Par un mémoire en défense, enregistré le 21 février 2025, le préfet des Hauts-de-Seine conclut au rejet de la requête.
Il fait valoir que les moyens soulevés par le requérant ne sont pas fondés.
Par une décision du 23 septembre 2024, M. A a été admis au bénéfice de l’aide juridictionnelle totale.
Vu les autres pièces du dossier.
Vu :
— la convention européenne de sauvegarde des droits de l’homme et des libertés fondamentales ;
— l’accord entre le gouvernement de la République française et le gouvernement de la République algérienne démocratique et populaire, relatif à la circulation, à l’emploi et au séjour en France des ressortissants algériens et de leurs familles, complété par un protocole, deux échanges de lettres et une annexe, modifié, signé à Alger le 27 décembre 1968 ;
— le code pénal ;
— le code de l’entrée et du séjour des étrangers et du droit d’asile ;
— le code des relations entre le public et l’administration ;
— la loi n°91-647 du 10 juillet 1991 modifiée ;
— le décret n°2020-1717 du 28 décembre 2020 ;
— le code de justice administrative.
Les parties ont été régulièrement averties du jour de l’audience.
Ont été entendus au cours de l’audience publique :
— le rapport de M. Bélot,
— les conclusions de Mme Chong-Thierry, rapporteure publique,
— et les observations de Me Pommelet, assistant M. A.
Considérant ce qui suit :
1. M. B A, ressortissant algérien né le 9 avril 1990, est entré en France en 1998 selon ses déclarations et s’est vu délivrer des documents de circulation pour étranger mineur valables du 19 avril 2002 au 18 avril 2007 et du 24 juillet 2007 au 8 avril 2009, puis un certificat de résidence valable du 6 juin 2008 au 5 juin 2018. Par un arrêté du 27 mai 2019, le préfet de l’Essonne a fait obligation à M. A de quitter le territoire français, a refusé de lui accorder un délai de départ volontaire, a fixé le pays de destination et lui a fait interdiction de revenir sur le territoire français pendant un an.
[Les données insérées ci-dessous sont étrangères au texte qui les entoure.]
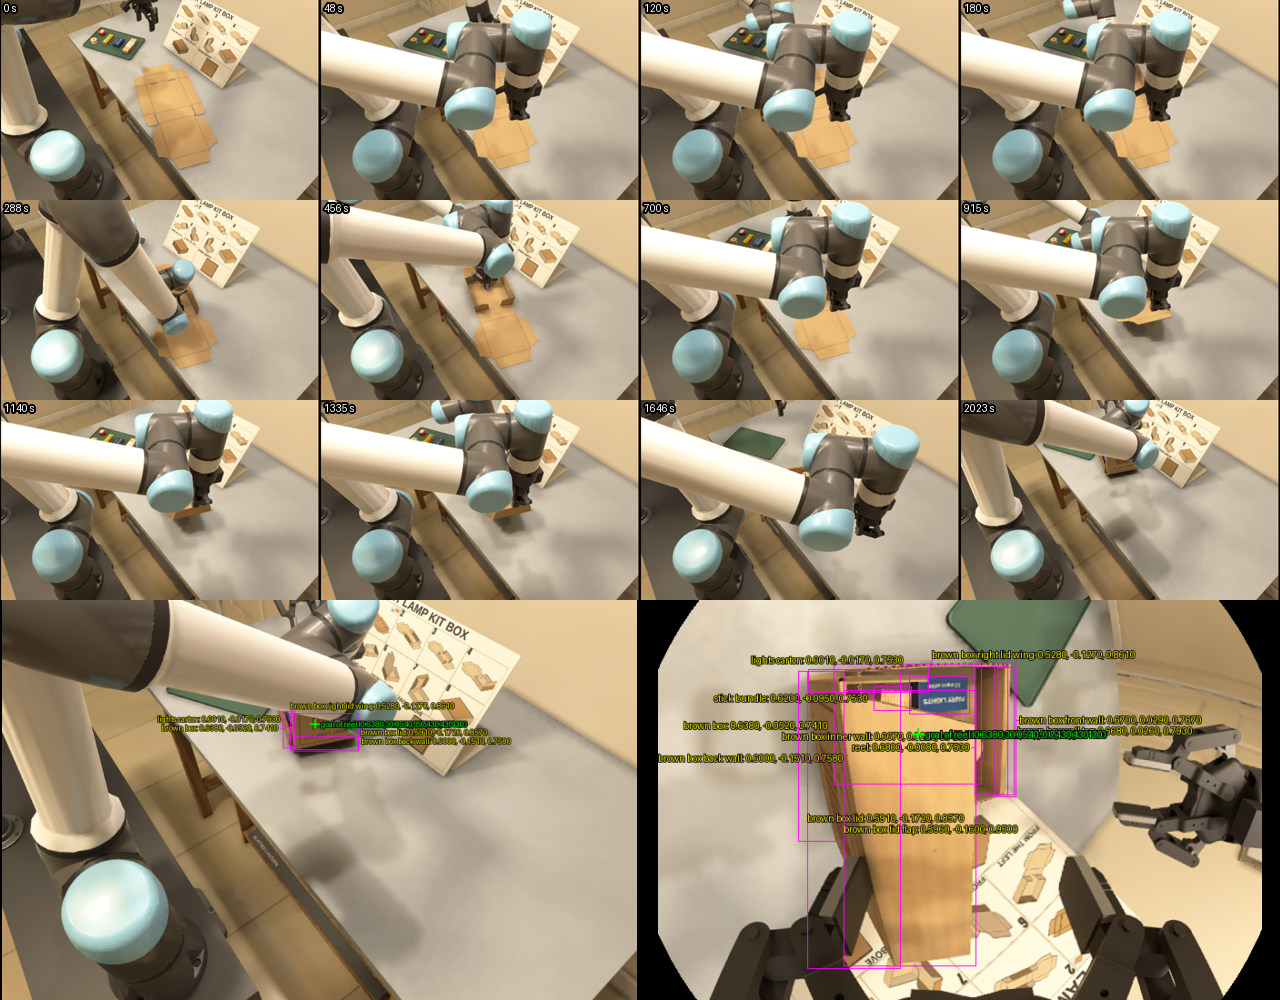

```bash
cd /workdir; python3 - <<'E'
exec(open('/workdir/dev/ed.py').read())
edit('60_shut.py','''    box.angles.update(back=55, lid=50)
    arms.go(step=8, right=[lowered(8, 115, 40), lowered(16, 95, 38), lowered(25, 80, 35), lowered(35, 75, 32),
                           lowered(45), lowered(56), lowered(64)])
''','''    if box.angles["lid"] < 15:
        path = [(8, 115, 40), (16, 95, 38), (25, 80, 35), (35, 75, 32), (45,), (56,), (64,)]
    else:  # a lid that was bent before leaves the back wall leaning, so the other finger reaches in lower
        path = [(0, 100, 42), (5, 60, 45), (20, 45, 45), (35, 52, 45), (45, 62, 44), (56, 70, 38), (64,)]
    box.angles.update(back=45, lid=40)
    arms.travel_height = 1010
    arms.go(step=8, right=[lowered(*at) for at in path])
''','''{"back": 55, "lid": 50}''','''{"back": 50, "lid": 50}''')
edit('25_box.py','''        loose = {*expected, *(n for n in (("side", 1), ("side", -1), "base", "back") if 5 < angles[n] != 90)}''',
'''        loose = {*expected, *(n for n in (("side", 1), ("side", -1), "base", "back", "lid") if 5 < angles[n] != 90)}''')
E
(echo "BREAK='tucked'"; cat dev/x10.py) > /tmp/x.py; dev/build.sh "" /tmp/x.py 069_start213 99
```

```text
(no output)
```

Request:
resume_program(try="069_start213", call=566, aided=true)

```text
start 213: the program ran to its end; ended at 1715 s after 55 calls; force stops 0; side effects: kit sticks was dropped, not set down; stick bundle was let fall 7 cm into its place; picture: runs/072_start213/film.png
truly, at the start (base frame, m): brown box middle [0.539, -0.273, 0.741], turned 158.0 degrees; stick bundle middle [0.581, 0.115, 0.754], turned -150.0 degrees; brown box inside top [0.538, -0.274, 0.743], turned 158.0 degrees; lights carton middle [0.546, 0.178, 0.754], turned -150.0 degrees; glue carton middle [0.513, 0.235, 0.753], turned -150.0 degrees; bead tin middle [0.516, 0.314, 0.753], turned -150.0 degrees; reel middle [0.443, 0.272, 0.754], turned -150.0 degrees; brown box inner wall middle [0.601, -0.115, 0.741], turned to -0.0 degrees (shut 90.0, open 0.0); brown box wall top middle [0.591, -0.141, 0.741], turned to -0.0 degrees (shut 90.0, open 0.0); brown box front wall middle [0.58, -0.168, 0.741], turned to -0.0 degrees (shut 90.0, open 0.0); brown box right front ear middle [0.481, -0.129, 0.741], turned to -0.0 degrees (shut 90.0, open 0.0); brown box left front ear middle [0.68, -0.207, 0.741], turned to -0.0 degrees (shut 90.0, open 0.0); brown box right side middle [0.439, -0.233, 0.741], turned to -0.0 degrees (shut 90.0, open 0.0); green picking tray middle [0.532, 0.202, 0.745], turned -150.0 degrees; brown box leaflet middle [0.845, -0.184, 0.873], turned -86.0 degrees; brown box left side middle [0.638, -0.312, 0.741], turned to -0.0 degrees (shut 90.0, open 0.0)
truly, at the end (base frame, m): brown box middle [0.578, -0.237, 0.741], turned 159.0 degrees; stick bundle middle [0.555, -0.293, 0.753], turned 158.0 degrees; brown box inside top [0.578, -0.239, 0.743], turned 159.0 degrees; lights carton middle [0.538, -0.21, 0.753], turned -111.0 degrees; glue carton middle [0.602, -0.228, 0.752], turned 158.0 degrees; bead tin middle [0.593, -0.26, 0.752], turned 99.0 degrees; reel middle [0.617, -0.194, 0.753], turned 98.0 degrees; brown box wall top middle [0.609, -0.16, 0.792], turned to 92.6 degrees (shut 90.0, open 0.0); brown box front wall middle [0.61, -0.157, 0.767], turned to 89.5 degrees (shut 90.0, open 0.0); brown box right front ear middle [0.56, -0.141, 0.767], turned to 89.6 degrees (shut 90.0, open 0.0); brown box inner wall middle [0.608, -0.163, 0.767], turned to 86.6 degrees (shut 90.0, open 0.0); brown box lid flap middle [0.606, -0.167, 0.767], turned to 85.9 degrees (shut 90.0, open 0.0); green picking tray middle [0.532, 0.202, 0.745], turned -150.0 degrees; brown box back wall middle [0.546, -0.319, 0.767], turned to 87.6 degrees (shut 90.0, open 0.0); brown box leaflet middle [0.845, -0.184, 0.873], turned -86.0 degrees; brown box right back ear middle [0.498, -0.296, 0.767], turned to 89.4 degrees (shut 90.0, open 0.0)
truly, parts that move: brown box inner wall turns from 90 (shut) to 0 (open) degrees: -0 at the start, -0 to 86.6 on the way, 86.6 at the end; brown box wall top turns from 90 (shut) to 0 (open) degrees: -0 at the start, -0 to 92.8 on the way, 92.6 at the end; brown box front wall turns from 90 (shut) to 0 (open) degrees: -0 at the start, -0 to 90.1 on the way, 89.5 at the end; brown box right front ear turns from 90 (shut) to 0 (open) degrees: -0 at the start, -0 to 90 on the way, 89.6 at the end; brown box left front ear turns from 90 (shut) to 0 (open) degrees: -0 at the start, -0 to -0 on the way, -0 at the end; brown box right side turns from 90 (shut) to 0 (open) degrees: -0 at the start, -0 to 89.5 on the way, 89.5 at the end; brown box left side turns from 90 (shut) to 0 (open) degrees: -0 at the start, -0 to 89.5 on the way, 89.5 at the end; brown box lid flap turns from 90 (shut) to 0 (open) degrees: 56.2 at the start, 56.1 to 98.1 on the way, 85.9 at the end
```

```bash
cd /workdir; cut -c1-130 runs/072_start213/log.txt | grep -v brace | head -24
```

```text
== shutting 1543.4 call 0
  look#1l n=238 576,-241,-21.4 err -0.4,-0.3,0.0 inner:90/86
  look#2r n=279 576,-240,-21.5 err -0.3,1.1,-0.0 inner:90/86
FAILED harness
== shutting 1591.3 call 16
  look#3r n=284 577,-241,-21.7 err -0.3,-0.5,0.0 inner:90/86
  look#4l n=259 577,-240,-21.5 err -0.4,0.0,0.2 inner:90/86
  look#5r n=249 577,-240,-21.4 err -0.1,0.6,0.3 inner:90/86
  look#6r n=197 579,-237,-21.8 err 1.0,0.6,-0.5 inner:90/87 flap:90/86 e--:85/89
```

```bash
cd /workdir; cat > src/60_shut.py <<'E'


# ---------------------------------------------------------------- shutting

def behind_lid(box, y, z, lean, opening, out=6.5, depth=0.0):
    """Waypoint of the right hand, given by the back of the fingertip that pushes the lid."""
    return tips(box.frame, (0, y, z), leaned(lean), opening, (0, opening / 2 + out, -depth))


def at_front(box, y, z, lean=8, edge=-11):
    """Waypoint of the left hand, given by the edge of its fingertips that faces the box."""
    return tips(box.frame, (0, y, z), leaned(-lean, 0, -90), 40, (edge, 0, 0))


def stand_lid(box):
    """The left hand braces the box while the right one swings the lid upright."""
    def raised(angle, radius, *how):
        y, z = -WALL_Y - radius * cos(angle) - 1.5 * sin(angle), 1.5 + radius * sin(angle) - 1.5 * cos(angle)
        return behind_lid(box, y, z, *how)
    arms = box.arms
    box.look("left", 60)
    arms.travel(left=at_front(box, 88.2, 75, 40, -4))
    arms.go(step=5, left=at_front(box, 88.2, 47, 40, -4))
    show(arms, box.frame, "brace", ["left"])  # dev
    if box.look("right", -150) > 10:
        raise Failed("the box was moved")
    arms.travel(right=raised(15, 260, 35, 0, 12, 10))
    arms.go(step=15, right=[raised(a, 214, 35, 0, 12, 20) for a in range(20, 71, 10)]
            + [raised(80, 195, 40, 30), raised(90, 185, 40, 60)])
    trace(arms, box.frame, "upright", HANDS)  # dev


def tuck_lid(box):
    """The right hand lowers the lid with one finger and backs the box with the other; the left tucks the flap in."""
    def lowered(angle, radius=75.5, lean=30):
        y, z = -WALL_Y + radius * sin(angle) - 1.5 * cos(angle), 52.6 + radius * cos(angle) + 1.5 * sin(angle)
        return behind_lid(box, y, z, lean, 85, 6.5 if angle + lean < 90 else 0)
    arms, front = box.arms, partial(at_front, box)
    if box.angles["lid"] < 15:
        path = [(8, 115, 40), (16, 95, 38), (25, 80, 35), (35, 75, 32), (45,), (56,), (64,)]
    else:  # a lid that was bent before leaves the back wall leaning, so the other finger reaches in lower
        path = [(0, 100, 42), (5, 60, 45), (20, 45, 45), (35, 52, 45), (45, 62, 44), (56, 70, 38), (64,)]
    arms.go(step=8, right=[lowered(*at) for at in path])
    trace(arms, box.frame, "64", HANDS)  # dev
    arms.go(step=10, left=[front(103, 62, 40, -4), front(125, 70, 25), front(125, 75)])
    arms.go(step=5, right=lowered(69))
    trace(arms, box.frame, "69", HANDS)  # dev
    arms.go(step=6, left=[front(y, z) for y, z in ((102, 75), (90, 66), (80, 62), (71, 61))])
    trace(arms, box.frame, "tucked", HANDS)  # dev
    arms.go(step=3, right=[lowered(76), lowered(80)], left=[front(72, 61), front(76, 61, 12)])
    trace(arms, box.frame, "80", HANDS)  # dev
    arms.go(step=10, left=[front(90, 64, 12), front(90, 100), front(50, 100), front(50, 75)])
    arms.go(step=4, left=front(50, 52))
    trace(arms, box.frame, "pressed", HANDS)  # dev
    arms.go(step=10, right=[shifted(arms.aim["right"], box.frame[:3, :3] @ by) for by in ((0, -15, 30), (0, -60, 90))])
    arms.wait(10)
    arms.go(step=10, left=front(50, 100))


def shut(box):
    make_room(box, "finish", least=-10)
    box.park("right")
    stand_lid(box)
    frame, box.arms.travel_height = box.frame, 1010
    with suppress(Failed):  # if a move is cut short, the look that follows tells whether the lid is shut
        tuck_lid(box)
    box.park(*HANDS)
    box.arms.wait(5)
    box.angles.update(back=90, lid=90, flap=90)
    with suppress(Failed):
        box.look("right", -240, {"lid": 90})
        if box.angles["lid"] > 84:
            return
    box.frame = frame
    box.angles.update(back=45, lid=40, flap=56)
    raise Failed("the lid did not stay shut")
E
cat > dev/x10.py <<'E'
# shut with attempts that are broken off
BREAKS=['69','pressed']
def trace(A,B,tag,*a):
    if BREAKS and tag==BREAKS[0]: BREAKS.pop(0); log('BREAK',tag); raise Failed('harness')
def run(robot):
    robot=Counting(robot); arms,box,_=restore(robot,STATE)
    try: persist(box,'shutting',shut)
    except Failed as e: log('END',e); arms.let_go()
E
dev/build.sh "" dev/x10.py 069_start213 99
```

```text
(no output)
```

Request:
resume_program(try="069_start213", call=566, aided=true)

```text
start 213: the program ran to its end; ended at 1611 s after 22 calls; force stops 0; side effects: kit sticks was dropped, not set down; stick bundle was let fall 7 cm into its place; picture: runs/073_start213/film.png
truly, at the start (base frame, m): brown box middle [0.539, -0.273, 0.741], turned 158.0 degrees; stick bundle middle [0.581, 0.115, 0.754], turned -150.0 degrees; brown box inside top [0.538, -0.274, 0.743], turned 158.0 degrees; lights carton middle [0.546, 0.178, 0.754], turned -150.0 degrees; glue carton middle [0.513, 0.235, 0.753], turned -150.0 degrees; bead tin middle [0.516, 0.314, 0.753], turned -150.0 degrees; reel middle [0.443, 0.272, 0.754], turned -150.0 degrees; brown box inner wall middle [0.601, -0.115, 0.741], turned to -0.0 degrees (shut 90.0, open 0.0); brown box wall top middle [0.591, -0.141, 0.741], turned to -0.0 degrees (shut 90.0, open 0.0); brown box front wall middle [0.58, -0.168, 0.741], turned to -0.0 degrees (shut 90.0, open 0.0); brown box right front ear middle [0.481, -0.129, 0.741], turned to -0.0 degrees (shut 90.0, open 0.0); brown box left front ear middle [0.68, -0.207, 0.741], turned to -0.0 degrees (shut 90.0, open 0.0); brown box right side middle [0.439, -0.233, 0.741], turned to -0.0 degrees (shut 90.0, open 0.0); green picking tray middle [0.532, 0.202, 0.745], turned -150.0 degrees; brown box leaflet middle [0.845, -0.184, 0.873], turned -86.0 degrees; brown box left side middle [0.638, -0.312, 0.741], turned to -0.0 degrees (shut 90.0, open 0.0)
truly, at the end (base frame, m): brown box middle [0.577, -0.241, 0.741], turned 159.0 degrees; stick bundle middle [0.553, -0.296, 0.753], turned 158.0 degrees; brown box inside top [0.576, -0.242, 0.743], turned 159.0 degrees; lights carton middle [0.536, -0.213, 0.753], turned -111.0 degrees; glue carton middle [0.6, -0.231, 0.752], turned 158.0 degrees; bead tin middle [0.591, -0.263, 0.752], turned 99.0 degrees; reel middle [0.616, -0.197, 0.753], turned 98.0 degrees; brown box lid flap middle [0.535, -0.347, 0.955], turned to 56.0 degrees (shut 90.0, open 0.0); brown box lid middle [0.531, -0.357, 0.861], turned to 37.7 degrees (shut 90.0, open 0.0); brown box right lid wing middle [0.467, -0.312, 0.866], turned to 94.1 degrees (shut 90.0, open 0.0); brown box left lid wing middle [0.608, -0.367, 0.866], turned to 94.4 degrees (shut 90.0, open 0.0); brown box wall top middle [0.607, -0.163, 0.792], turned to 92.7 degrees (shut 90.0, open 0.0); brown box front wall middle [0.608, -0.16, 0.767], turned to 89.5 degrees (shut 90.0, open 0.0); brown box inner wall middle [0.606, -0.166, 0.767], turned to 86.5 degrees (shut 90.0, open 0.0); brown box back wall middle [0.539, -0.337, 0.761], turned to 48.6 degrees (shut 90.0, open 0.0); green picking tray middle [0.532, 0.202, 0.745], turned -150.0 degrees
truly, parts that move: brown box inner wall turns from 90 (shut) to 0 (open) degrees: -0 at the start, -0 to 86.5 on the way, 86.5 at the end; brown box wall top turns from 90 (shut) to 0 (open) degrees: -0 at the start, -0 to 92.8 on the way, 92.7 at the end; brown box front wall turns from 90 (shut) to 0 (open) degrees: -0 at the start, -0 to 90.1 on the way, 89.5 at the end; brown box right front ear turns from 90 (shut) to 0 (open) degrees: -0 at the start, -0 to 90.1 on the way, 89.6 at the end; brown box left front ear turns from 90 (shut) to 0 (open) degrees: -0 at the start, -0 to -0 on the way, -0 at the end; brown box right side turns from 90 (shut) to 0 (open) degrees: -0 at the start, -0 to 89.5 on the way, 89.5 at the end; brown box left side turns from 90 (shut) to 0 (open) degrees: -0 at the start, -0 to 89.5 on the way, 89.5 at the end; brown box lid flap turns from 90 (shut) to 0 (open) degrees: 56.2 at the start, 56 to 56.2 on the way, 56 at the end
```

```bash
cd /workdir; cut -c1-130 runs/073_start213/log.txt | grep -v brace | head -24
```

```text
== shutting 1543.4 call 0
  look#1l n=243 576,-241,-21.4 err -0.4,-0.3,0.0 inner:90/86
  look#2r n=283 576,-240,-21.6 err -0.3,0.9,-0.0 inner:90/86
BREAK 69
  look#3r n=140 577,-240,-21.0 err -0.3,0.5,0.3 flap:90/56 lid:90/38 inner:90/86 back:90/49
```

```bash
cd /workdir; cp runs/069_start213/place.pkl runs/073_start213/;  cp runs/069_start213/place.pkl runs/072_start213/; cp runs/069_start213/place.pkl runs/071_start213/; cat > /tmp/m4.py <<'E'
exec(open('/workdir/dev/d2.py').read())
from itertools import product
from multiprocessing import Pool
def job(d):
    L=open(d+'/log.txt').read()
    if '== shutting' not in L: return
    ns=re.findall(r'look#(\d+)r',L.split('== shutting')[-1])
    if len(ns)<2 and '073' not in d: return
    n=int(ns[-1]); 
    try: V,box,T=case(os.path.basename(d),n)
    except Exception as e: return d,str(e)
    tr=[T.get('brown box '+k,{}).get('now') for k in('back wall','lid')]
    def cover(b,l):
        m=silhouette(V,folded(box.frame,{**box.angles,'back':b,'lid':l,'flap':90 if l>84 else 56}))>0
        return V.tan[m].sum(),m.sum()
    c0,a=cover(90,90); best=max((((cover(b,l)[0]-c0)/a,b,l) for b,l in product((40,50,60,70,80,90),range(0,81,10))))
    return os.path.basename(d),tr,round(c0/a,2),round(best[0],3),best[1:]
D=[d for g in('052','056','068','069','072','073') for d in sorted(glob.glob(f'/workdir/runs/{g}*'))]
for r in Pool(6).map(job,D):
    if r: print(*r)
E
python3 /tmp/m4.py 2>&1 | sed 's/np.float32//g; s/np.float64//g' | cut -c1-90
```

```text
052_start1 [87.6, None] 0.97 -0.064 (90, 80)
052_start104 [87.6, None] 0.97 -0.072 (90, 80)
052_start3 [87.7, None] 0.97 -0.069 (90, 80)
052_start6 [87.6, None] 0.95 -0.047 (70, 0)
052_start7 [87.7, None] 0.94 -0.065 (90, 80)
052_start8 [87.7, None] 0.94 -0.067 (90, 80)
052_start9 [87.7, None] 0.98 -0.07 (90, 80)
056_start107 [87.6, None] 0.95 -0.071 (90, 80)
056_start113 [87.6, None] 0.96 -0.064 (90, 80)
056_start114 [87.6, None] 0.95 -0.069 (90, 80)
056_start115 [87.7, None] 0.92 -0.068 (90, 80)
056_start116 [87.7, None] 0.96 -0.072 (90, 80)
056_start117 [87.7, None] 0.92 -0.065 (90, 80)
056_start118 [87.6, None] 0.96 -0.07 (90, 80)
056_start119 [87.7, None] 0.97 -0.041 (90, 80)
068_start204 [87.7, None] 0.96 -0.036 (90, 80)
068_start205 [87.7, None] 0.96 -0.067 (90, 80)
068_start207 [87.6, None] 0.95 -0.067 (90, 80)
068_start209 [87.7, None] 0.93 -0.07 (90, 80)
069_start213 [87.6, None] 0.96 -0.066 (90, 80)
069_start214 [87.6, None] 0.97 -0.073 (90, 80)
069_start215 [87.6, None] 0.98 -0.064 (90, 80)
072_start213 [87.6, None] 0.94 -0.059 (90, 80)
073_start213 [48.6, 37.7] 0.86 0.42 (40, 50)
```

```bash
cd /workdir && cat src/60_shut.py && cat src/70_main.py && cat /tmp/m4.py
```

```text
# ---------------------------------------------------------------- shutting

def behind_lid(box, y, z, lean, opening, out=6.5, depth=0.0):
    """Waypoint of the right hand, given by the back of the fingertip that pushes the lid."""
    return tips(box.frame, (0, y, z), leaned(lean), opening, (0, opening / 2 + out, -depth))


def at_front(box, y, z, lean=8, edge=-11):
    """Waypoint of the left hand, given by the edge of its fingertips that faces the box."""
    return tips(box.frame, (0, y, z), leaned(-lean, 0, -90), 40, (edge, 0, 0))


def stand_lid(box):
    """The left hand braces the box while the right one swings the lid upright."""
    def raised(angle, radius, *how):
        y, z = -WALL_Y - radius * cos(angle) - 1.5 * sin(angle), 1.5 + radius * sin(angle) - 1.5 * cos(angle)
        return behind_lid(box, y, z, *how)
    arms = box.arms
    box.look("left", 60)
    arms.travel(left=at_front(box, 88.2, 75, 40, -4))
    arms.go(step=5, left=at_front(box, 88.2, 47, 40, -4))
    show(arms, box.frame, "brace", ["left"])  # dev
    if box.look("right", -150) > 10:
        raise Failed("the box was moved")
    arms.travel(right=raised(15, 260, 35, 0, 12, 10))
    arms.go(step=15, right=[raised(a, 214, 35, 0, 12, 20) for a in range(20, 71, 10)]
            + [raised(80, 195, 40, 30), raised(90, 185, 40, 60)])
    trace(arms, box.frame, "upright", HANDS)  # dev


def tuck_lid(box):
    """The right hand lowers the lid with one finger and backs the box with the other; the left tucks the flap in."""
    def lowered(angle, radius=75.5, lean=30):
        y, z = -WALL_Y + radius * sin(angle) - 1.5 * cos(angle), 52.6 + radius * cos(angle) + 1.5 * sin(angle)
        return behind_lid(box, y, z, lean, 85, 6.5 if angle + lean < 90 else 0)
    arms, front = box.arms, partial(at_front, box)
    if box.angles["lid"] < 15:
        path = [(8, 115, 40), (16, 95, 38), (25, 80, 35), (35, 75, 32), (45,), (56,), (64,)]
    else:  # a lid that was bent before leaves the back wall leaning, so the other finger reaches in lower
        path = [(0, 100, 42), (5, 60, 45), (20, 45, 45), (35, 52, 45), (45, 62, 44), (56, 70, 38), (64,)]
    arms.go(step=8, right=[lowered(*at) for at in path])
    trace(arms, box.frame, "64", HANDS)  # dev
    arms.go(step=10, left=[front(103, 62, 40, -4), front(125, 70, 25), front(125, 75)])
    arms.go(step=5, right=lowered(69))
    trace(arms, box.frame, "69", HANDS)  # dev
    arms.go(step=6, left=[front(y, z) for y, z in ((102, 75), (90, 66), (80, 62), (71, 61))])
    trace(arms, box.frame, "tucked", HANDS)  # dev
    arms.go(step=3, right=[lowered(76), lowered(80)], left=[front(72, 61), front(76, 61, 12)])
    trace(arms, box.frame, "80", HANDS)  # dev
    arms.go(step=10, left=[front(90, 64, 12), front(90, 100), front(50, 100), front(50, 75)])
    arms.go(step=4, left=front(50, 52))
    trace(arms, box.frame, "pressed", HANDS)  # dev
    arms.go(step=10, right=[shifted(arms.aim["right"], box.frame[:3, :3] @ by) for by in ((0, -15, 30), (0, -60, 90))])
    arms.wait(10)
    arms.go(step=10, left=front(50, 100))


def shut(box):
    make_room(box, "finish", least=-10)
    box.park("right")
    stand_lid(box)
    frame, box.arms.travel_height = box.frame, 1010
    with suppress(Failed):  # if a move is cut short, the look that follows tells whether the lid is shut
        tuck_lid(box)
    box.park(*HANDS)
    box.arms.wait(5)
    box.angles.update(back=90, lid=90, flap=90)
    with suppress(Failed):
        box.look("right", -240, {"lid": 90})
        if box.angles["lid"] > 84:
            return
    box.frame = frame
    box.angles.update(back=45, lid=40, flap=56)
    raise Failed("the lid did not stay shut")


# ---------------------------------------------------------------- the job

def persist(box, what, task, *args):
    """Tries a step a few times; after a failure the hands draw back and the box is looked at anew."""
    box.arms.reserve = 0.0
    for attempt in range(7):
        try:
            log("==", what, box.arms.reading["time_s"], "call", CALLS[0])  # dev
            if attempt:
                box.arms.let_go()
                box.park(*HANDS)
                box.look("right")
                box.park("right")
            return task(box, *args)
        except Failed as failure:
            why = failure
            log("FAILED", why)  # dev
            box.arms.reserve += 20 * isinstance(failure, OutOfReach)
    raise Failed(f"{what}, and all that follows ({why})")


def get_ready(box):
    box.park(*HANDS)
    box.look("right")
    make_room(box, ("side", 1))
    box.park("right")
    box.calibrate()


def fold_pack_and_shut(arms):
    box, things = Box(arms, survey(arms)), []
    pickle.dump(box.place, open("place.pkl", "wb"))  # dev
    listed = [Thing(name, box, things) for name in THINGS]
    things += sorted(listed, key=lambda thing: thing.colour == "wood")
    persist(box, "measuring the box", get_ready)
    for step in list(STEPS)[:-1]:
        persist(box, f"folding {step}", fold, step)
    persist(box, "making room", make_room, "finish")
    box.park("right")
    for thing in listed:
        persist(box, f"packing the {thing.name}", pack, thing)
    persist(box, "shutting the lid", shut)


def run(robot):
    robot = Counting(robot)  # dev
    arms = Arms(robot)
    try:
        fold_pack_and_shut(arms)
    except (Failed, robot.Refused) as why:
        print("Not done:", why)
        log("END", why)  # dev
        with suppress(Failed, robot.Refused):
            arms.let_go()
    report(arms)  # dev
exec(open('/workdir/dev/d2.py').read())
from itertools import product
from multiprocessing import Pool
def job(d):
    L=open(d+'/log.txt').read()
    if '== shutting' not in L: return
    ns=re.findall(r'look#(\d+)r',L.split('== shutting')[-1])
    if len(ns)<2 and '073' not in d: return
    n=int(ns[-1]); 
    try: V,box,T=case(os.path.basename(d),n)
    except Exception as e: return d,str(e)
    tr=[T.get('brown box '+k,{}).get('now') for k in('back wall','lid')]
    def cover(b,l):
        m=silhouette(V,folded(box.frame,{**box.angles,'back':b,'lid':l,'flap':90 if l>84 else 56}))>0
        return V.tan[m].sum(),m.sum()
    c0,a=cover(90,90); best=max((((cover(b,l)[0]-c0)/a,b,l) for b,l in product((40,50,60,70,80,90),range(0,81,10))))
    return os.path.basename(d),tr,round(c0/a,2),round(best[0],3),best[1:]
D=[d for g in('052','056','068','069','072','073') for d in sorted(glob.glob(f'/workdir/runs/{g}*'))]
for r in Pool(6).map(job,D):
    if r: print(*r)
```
Par un jugement n°1904586 du 1er août 2019, le magistrat désigné du tribunal administratif de Versailles a annulé ces décisions. M. A a sollicité le renouvellement de son titre de séjour une première fois le 18 septembre 2020 auprès du préfet de Seine-Saint-Denis qui a classé la demande sans suite, puis une seconde fois le 11 mars 2024 auprès du préfet des Hauts-de-Seine. Par un arrêté du 29 mai 2024, le préfet des Hauts-de-Seine a rejeté sa demande de renouvellement de certificat de résidence, a prononcé son expulsion du territoire français et a fixé le pays de destination. M. A demande l’annulation de ces décisions.
Sur la demande d’admission provisoire au bénéfice de l’aide juridictionnelle :
2. Par une décision du 23 septembre 2024, M. A a été admis au bénéfice de l’aide juridictionnelle totale. Par suite, sa demande d’admission provisoire au bénéfice de l’aide juridictionnelle est devenue sans objet. Il n’y a, dès lors, pas lieu d’y statuer.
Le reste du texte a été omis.